A few weeks ago, a reader’s insight about “breath” in the comments of an essay (Embrace the Confusion) led to an unexpected revelation. Movement and stillness aren’t opposites; they are intimate dance partners in the ballroom of life.
To summarize how we got here, the dialogue was in response to a challenge I presented to readers that was at the heart of my original essay:
Move first, understand later.
“Perhaps breathe is a more appropriate verb,” the reader suggested. “Breathe first, understand later. To breathe is to both move and be still.”
I appreciated the comment, but this observation invited a deeper question:
If breathing embodies both motion and stillness, what does that tell us about how we should face uncertainty?
That question opened the door to a simple yet profound insight. We are not static beings who sometimes move. We are movement itself: life temporarily shaped into the embodied patterns that we call human identity and personality.
“If we are, at our essence, movement,” I found myself writing in the comments in response to the reader’s challenge, “then to ‘move’ is also to be, to exist, to become aligned with one’s essence. When I pause and say, ‘I am,’ I have moved.”
These words surprised me even as I was typing them. They arose from somewhere deeper than conscious thought, pointing toward a truth that I was only beginning to grasp and trying to decipher with words.

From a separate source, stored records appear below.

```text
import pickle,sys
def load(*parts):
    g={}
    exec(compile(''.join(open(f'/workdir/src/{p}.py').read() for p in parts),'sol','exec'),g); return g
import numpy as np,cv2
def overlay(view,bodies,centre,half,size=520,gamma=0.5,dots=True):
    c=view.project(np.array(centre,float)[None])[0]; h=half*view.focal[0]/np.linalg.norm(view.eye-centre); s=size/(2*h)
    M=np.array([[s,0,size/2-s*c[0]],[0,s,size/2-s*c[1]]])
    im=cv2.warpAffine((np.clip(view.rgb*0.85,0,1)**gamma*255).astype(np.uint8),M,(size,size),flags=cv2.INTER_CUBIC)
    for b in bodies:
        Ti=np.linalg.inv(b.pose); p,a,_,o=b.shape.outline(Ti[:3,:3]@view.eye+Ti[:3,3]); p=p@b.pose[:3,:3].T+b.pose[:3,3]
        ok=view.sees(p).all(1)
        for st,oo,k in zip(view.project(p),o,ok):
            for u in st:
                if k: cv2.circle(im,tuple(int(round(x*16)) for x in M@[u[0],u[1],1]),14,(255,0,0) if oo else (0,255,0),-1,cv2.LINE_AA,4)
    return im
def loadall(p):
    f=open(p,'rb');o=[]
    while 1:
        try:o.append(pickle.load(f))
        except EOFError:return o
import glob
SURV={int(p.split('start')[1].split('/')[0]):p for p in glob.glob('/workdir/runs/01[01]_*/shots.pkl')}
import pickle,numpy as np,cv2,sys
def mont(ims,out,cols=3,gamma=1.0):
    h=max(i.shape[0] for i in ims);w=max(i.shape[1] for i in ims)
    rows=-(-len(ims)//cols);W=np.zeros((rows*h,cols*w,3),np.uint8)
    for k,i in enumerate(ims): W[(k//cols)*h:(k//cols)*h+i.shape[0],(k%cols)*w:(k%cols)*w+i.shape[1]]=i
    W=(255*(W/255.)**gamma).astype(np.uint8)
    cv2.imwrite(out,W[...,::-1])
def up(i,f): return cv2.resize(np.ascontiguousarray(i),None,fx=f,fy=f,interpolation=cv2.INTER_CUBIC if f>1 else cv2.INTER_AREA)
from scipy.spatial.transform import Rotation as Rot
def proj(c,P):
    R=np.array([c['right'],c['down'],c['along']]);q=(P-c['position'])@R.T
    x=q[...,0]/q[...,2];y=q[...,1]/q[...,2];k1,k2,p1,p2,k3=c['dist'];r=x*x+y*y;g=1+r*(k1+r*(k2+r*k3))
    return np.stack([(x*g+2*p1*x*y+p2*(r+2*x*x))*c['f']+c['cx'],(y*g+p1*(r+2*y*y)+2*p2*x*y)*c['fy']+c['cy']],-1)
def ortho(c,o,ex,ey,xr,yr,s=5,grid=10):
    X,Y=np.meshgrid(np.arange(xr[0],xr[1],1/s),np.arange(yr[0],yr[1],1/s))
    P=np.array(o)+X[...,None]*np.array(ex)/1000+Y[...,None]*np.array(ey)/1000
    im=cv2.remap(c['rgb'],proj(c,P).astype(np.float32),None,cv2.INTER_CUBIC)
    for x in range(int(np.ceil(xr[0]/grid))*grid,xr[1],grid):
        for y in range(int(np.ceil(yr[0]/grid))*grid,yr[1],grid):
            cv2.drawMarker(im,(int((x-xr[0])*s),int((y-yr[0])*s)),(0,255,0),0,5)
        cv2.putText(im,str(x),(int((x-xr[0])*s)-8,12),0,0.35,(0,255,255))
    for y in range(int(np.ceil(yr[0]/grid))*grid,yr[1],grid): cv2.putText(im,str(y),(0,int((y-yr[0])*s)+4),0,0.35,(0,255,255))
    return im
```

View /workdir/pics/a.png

This is Part 2 of a four-part meditation on what it means to embrace confusion, building on the first essay’s exploration of how the quality of our movement matters (Breathing Room). In this essay, we ask a more fundamental question:
What does it mean to be movement itself? And how do we live in alignment with that deeper mystery, especially when we feel uncertain or confused?
To put it another way:
If we are always in motion, how do we find the stillness necessary to face uncertain outcomes?
The Illusion of Stillness
We speak of stillness as if it were the opposite of movement, but this is an illusion.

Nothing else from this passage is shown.